“Prepare yourselves for the worst and hope for the best”. These words still echo from Dr Henry Eckhart, the Royal Children’s Hospital senior Haematologist and his team, Dr Keith Waters and Dr Karen Tiedemann as they presented two young and somewhat naïve parents with their son Benjamin’s diagnosis, Acute Myeloid Leukaemia (or the beast as I prefer to call it).
Ben was 29 month’s old, a very healthy child, at least he was ten days prior, and now his little body was bruised, swollen, paralysed, nauseated and exhausted. The diagnosis was surreal, the moment surreal and so were the 16 months that followed. We didn’t have a clue. We had never heard of Leukaemia, nor were we aware of any family history.
This beast is an adult Leukaemia. AML is rare in children and the likelihood of survival was 20% in 1980 although in reality and through my research to date, it was probably less than 10%. Treatment began immediately – two months of intense and debilitating chemotherapy inclusive of weight loss, hair loss, appetite nil and prevailing nausea. Life for this humble family was suddenly inside out and upside down, on hold, yet the world continued on around us. The RCH 6E kids cancer ward we called home for the next two months, in the hands of the professionals because everything else was out of our control. There was nothing, absolutely nothing we could do. Your child gets sick, a cold, flu, they fall over but they recover, don’t they? Not the cancer kids or at least rarely in 1980. The babies, the toddlers, the in-betweens, the teenagers, a ward filled with bald kids, martian like, awaiting death and the desperate families awaiting a cure.
I used to gaze out of the window from 6E contemplating life, watching the world go by and thinking no one out there has any idea what is going on in here. 6E was another planet and we had been taken hostage.
Ben entered remission following eight weeks of chemotherapy and we returned home to country Victoria, however, he required weekly visits to Melbourne for ongoing treatment. My husband returned to work for some normality so Ben’s grandmother travelled with us every week for the 10-hour return journey. It was a long journey but it never seemed to bother us as we treasured every minute of every day Ben was in remission as a gift.
Ben’s vocabulary was well ahead of his years making him a good communicator and a delightful cherub in every way. He was never demanding and presented with a death sentence he coped far better than anyone in his acceptance of regular transfusions, lumbar punches and ingestion of drugs so diabolical that to survive the beast, never mind the treatment, now required a miracle. There is a lot of merit in living each day as it comes because that is all we had, he was alive and anything else was unthinkable.

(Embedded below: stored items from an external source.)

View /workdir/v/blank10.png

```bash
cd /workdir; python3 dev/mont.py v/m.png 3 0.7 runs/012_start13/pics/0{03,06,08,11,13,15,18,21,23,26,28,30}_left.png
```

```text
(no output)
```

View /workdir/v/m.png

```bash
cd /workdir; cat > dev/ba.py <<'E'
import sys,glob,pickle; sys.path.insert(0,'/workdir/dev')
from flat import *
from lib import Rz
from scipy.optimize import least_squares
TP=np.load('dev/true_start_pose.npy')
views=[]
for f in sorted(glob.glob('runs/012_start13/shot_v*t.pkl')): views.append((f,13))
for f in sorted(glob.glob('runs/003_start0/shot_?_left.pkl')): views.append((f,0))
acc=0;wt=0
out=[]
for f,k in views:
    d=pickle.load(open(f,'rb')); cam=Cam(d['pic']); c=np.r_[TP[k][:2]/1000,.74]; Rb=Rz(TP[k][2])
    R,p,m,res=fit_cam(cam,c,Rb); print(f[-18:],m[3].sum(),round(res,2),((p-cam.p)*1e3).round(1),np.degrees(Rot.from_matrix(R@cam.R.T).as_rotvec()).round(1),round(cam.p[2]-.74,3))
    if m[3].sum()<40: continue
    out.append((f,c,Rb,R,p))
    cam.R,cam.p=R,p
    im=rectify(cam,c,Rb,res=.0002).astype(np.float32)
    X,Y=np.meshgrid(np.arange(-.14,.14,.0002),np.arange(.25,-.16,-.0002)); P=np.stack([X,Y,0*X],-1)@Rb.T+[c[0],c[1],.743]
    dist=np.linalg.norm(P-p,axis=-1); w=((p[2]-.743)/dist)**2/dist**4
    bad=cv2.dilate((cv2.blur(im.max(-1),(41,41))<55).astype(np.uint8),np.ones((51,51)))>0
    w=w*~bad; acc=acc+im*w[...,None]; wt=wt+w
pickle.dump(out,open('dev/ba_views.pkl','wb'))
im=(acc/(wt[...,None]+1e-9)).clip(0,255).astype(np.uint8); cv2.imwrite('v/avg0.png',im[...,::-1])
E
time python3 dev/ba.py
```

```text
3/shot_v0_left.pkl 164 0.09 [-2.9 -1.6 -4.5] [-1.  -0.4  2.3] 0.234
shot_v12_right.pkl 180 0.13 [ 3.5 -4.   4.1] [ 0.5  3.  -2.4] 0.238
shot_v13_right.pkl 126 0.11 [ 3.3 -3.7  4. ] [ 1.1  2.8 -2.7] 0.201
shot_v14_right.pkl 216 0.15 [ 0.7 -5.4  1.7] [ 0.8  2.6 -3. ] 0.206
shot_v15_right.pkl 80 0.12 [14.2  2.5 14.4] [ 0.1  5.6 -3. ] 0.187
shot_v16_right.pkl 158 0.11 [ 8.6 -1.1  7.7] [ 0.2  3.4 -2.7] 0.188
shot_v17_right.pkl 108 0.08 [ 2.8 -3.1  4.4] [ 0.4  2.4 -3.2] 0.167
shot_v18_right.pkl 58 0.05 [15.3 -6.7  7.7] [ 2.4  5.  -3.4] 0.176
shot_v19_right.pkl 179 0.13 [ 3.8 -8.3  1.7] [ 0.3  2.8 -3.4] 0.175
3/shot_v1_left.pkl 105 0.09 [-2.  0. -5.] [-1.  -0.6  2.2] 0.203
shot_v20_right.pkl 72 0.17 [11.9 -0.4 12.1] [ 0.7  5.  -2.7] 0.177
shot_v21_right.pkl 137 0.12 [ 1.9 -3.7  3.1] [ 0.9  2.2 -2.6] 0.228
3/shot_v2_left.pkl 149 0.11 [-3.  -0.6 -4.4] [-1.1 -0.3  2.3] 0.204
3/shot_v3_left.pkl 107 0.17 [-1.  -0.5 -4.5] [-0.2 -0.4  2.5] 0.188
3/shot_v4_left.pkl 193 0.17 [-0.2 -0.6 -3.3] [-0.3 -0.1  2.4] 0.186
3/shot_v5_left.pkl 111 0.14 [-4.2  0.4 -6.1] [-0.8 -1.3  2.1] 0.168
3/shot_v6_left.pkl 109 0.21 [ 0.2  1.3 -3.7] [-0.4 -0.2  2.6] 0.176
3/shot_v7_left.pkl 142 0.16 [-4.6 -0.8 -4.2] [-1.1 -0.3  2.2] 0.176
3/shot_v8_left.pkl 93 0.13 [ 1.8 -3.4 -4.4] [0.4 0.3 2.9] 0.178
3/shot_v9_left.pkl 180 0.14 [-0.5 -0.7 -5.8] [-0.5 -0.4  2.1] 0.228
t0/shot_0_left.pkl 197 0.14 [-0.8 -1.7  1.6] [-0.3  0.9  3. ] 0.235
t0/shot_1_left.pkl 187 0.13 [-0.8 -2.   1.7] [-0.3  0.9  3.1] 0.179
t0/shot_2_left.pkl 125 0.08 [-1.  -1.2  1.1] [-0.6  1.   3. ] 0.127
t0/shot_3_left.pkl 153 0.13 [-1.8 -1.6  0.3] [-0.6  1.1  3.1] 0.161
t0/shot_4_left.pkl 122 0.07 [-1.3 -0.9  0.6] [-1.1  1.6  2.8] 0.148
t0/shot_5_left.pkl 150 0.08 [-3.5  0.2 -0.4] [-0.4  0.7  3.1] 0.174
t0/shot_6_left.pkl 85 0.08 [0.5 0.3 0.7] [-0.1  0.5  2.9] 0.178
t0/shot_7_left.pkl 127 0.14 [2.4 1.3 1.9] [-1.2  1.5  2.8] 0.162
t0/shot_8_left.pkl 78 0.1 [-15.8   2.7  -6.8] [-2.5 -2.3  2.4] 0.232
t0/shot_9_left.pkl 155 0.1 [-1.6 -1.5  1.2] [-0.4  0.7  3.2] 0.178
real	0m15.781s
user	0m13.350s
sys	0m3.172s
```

Ben relapsed almost 12 months to the day from diagnosis. As we were in the hands of the gods we without question said yes to a two week intravenous drug called the Homoharringtonine, a drug in 1981 still in its trial stage but that did not stop us as we prepared ourselves for the worst and hoped for the best. No favourable result was gained.
We were now about to make the biggest decision of our lives in consultation with our team at RCH. No further chemotherapy. In 1981 there were no bone marrow transplants performed, advancement in cancer research was slow and the chances of further remission, unlikely.
Ben’s journey was final by Sept 20, 1981. He died at home, in his mother’s arms, surrounded by loving family.
An enormous emotion of emptiness combined with relief flowed. Emptiness as you cannot imagine life without your child and relief that Ben no longer had to endure the pain and suffering that follows when there are no veins left to inject. He was free.
As his mother, I always felt privileged to have him in my life to love and care for, even if only for 3 years & 9mths. I still carry him in my heart like it was yesterday even though he would now be coming up to 37 years of age, he was my first-born and nothing can equate to that.
Many parents have lost a child and statistically less today from Leukaemia than historically and whilst one learns to live with such a loss, one never accepts it. Ben brought great pleasure to many lives and indeed changed many lives around him, forever. If he was diagnosed today he would have a 50% or greater chance of survival thanks to research, modern medicine and importantly, the families determined to make a difference by reminding us all that unless the beast is tamed it will continue to consume the lives of many.
Ben 16/01/1978 – 20/09/1981.
Dee’s step-daughter, Gina, is an Ambassador for the Snowdome Foundation.